Its not exactly the same situation, but I can certainly relate and I am very sorry Isley got attacked. After she heals up I'm sure she will be back to normal, especially with lots of love from her mama. Frankly, I hope you beat the shit out of any dog that tries to attack her again, or the parent of an irresponsible child. Good luck fellow responsible pet owner. I salute you.
@ Janice: Thank you. I'm glad you've met Isley and can say so honestly.
@Nick: The same rule applies in our town in theory, but it never actually happens. Leash laws apply, as do neuter/spay laws.
As for the pitt-bulls, those owners are what give that breed a bad name. They buy these dogs because they look tough (I love them for their adorable eyes and big old heads), then neglect them. They are high-energy breed working dogs, if they're neglected, they get bored and make their own "fun" - which is often aggressive.

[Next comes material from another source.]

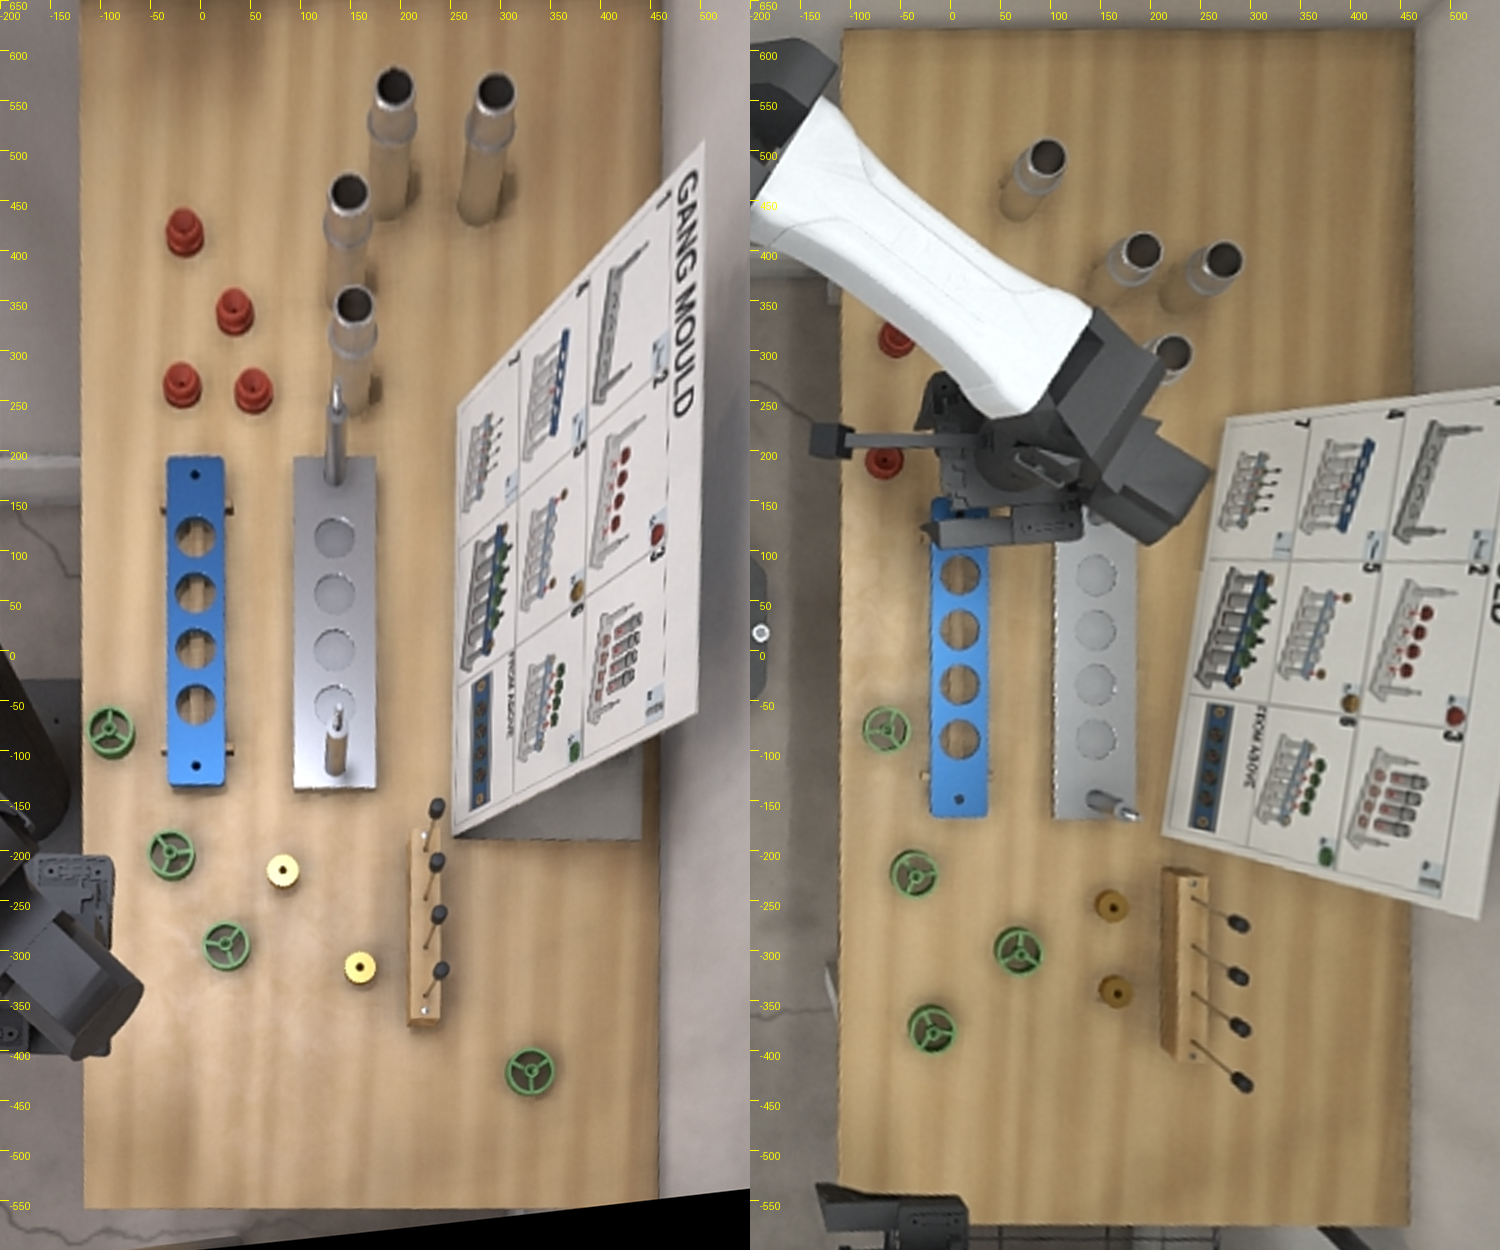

I'm glad Huxley wasn't hurt in the exchange, and it sounds like you guys both handled the situation well. Last night I kept having this feeling that I should have at least kicked at the dog when it charged us, but I didn't. I don't know why. Fuck hind sight and my inability to protect my (sissy, sweet) pooch.
@Tiffani: Not wanting Musashi to pick up other habits is totally understandable. As for the bristling - that's a normal response, and shouldn't be scolded at all. Bristling is the body language version of "Hey, please stop I'm uncomfortable." Baring teeth is where the line should be drawn - and not by spraying them.
Our trainer uses Isley to help socialize unsocialized dogs. The rule is: they meet face to face on a taught leash, and if the other dog growls or bares teeth, the other dog goes in time out and can't see: their owner, their trainer, or the other dogs anymore. This repeatedly has a profound effect on socializing recently adopted dogs.
In a safe environment (as in, highly supervised and both on leash) I'm 100% okay with this type of interaction. It helps Isley realize she shouldn't treat every situation like instant play-time, and it teaches other dogs that not all dogs are out for a fight. Isley's response to growling is to submit instantly. She lays on her belly and looks up at the dog, and it's instantly helpful - so I believe in behavior training, even in older, stubborn dogs.
There's nothing more irresponsible about keeping a dog outside than there is about keeping a 55 pound dog in an apartment. Want irresponsible? How about getting a dog before getting a job?
@Anonymous
Super mature to anonymously leave a nasty note without taking responsibility. I do have a yard for her to run in, and walk her for additional exercise for both her health and mine.
Leaving dogs outside full-time is neglectful (and poses many health issues including sun burn, worms and ticks, and shortens their life span significantly). This also does not allow any time to teach them good habits, like not barking. Plus, dogs figure out ways to get out of yards too often by breaking fences or simply jumping them, and can attack people or others pets on a far too regular basis.